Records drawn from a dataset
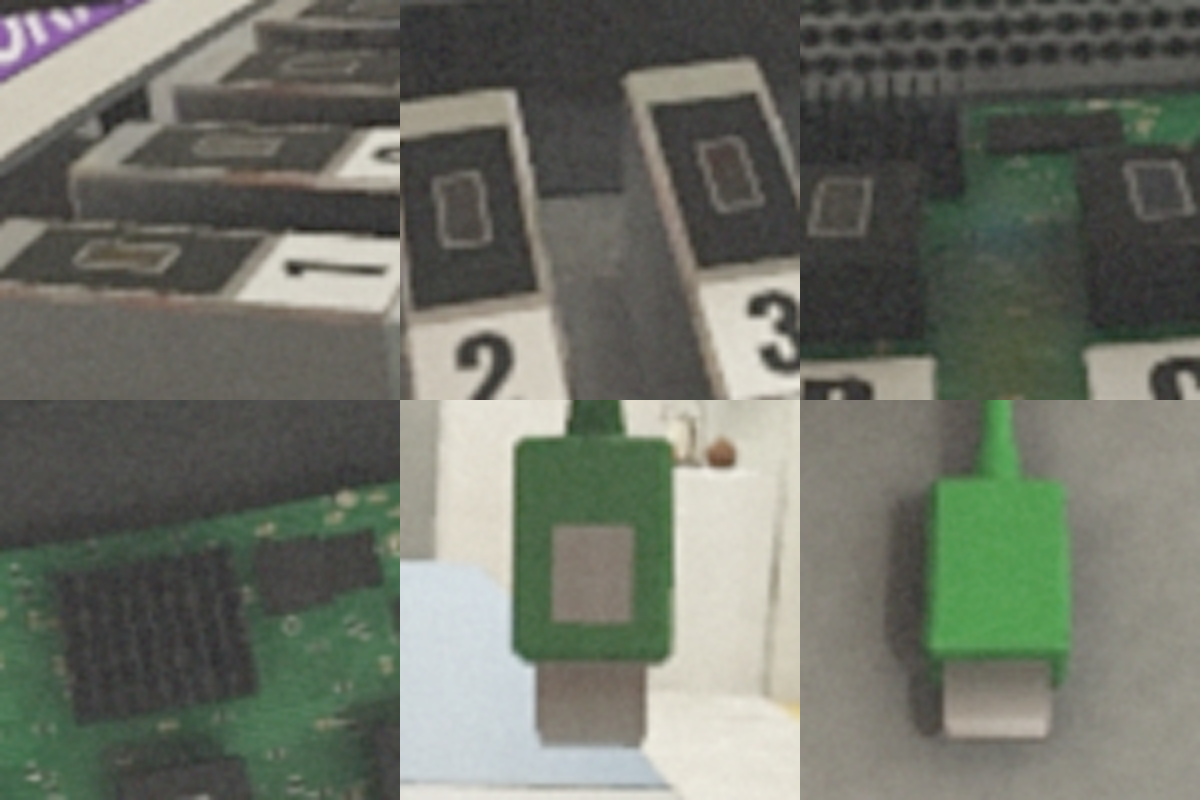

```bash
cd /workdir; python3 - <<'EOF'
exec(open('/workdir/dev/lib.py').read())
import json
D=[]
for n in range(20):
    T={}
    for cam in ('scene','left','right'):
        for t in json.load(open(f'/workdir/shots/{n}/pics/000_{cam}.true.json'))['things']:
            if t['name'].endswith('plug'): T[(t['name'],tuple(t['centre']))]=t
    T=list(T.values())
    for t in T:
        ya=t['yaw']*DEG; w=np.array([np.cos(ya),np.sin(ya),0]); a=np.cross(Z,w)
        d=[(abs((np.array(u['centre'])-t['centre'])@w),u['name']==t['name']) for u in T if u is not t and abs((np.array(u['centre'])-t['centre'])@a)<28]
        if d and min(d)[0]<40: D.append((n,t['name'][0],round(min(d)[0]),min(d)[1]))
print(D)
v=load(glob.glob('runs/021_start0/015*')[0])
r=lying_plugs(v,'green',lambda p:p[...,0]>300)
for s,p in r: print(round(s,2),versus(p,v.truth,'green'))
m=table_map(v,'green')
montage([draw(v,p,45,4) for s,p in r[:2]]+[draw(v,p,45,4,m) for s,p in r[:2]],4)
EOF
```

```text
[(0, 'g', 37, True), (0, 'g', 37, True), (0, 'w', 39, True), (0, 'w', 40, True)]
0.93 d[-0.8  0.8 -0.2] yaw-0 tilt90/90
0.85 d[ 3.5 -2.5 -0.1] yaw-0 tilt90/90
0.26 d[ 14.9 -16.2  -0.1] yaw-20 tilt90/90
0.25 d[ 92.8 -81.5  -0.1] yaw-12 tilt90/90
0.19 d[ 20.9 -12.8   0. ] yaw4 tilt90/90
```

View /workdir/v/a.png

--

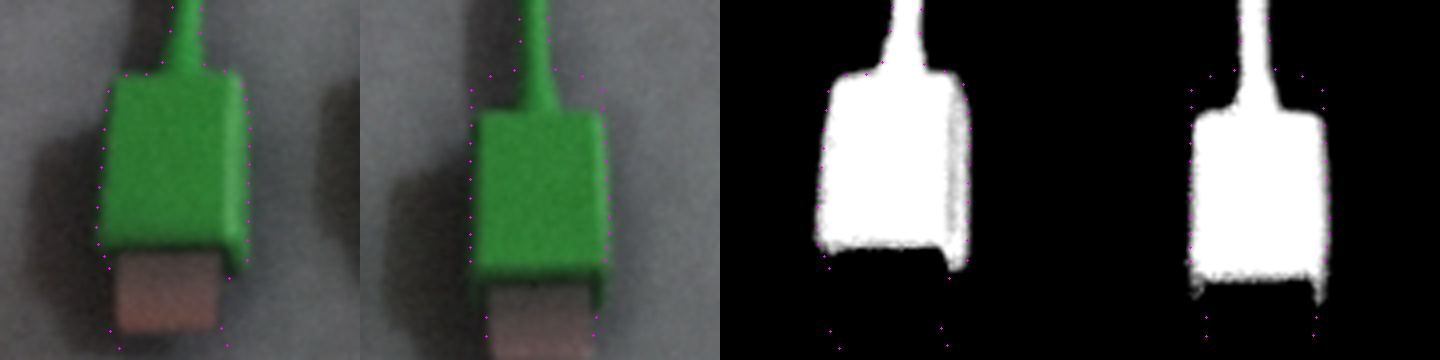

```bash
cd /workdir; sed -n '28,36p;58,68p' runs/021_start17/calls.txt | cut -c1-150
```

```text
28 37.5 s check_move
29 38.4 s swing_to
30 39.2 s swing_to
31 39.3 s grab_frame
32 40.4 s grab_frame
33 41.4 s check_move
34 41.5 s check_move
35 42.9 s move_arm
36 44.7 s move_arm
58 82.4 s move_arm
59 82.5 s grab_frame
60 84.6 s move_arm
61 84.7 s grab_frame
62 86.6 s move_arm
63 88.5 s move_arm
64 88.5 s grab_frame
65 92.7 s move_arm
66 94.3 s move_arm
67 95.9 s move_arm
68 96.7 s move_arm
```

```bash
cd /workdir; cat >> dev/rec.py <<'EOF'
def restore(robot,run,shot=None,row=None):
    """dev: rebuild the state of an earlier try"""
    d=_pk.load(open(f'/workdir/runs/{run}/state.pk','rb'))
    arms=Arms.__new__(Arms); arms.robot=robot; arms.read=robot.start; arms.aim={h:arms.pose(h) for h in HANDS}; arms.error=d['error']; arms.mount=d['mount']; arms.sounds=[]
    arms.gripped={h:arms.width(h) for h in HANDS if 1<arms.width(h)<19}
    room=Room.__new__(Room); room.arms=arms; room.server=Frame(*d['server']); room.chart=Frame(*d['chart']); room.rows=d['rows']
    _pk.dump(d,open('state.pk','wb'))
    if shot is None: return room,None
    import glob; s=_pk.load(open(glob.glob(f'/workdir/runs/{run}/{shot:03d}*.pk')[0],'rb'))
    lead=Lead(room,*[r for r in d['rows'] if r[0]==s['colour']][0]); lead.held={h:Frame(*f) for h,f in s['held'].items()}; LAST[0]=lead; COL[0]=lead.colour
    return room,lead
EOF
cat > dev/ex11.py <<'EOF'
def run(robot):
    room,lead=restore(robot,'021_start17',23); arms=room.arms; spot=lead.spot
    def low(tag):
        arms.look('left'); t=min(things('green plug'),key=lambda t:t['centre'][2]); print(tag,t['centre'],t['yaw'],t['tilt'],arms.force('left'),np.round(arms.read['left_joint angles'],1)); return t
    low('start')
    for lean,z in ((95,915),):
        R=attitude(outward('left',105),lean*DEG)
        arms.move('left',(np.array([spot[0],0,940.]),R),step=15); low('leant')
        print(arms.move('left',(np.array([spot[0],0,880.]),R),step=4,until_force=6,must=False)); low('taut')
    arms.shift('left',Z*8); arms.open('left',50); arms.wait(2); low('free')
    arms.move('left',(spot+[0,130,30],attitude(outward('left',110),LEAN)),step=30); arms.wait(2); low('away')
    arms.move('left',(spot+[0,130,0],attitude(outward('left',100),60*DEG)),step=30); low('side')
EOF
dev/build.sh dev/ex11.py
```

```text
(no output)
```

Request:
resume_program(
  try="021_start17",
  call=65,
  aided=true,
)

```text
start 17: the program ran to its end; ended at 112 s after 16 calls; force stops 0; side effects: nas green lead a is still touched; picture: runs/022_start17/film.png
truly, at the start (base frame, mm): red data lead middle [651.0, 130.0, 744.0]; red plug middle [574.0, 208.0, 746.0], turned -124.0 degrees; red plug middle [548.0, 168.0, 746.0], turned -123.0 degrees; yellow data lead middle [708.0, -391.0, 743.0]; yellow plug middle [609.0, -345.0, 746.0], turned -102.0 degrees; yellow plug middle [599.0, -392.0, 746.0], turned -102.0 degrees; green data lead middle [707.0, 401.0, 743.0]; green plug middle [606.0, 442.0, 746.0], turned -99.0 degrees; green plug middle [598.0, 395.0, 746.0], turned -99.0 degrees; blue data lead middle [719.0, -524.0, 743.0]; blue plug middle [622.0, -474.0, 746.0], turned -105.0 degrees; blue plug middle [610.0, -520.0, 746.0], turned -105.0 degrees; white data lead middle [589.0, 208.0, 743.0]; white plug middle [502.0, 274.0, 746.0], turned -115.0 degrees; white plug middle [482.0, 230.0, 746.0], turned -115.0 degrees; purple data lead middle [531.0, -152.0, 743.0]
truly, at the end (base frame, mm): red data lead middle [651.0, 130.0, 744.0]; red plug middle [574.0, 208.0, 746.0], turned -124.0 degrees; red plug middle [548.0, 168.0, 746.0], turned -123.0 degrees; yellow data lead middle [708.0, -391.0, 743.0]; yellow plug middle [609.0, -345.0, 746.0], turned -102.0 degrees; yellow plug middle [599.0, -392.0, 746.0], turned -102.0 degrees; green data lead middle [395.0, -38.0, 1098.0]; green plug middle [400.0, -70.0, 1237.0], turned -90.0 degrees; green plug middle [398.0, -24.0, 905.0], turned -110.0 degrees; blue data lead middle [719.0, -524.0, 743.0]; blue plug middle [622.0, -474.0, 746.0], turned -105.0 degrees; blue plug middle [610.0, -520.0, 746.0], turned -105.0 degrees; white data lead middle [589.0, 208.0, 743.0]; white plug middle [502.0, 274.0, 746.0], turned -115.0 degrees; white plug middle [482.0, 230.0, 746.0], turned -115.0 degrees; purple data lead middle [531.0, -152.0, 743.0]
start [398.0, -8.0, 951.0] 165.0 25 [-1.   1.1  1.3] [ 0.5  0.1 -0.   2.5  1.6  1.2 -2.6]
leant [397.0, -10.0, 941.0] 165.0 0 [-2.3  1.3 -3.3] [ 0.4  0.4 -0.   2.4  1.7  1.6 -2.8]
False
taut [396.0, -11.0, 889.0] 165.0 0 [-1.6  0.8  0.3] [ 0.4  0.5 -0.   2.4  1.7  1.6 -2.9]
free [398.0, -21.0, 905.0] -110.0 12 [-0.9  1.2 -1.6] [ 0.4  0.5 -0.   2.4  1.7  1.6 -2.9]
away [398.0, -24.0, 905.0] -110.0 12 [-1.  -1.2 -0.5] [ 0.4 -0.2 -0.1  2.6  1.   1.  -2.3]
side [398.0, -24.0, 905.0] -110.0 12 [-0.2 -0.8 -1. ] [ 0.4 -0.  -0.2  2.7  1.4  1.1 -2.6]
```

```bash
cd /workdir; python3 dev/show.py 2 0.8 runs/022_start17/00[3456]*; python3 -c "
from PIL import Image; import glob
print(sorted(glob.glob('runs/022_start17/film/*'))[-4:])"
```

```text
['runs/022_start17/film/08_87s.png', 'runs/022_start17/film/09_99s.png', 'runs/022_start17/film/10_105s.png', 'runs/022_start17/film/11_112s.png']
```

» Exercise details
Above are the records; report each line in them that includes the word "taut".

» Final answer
        print(arms.move('left',(np.array([spot[0],0,880.]),R),step=4,until_force=6,must=False)); low('taut')
taut [396.0, -11.0, 889.0] 165.0 0 [-1.6  0.8  0.3] [ 0.4  0.5 -0.   2.4  1.7  1.6 -2.9]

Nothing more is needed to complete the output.